Is It Normal for Companies to Post Wide or Vague Salary Ranges to Meet Legal Requirements?
A job posting lists a salary range so wide it barely narrows anything down, spanning tens of thousands of dollars for the same title. It technically satisfies a pay transparency requirement, but it doesn’t feel like it’s actually telling you much of anything useful before you apply.
At a glance
Yes, this is a common and generally lawful practice in places where salary range disclosure is required. Pay transparency laws typically require that a good-faith range be posted, but they don’t usually mandate how narrow that range has to be, which leaves room for employers to post a wide span while remaining technically compliant. The range satisfies the letter of the requirement without necessarily giving applicants a precise sense of what a specific offer will look like.
Why the requirement exists in the first place
Salary disclosure laws, which now exist in a number of states and cities, generally aim to give job seekers more information upfront and to reduce pay disparities that can widen when compensation is negotiated privately and inconsistently. The underlying goal is transparency, but the legal text usually focuses on whether a range was disclosed at all, not on how tightly that range reflects the actual expected offer for a given candidate. Employment rules tend to vary this way by state generally, much like how quickly a final paycheck has to be issued depends on where the job is located.
Why employers post wide ranges anyway
- Flexibility across experience levels. A single posting sometimes covers a range of candidate experience, so the range reflects a genuine span of possible outcomes rather than vagueness for its own sake.
- Uncertainty before interviewing. Some employers haven’t finalized a specific budget for the role until later in the process, so a wide range hedges against committing early.
- Negotiating room. A broad range preserves flexibility in later compensation discussions, which can work in the employer’s favor as much as the candidate’s, not unlike how some employers lean on other pay-adjacent tools instead of raising base salary.
- Multi-market postings. A range covering several office locations or regions with different costs of living may look wide because it’s covering more ground than a single-market listing would.
What a wide range does and doesn’t tell you
A wide posted range confirms a rough ceiling and floor but doesn’t reveal where a specific offer is likely to land for a specific candidate. Factors like experience, internal budget for the role, and how negotiation typically plays out all influence where within that range an actual offer falls. Treating the top of a wide range as a realistic expectation, without more information, can lead to a mismatched sense of what’s actually on the table.
How people generally approach a wide range
- Ask directly during the process. It’s common and generally accepted to ask a recruiter early on where a role typically lands within a posted range, given the specific requirements.
- Research comparable roles. Cross-referencing a posting against public pay data for similar titles and locations can help narrow the likely realistic band.
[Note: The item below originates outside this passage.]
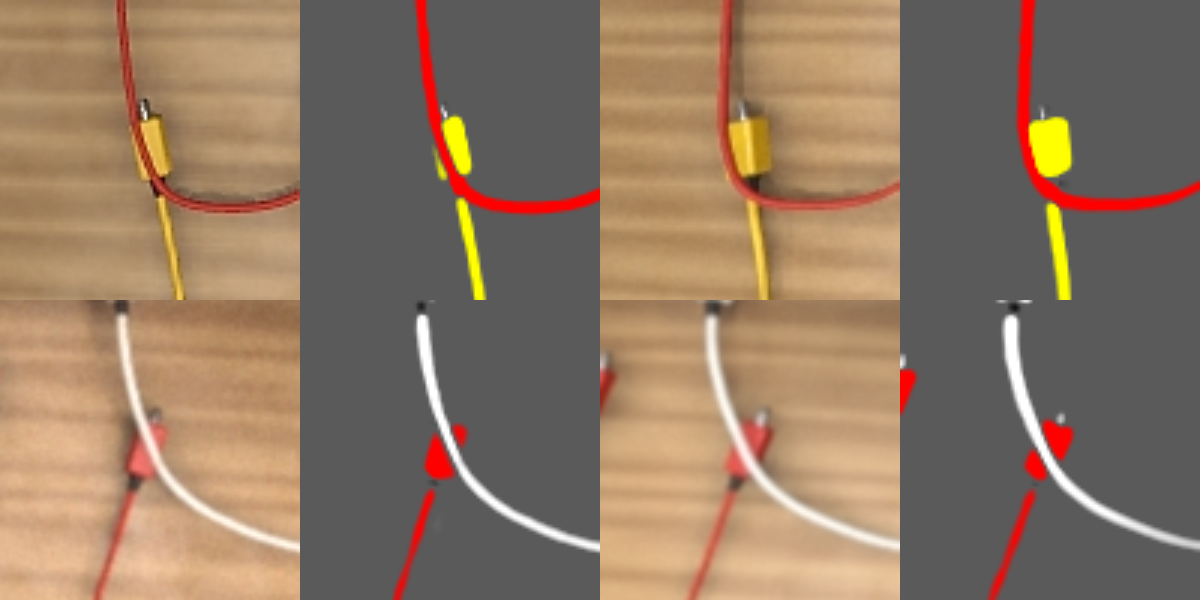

- Treat the range as a starting point, not a quote. A wide range functions more like a boundary than a firm number, useful for filtering out roles that are clearly out of range rather than for predicting an exact offer.
The takeaway
A wide or vague-feeling salary range usually reflects the limits of what disclosure laws currently require, not necessarily an attempt to mislead. It’s worth treating the number as one data point among several, alongside direct questions asked during the hiring process and outside research into comparable roles, rather than as a precise preview of a final offer. Understanding why the range is wide in the first place makes it easier to use the information for what it’s actually good for.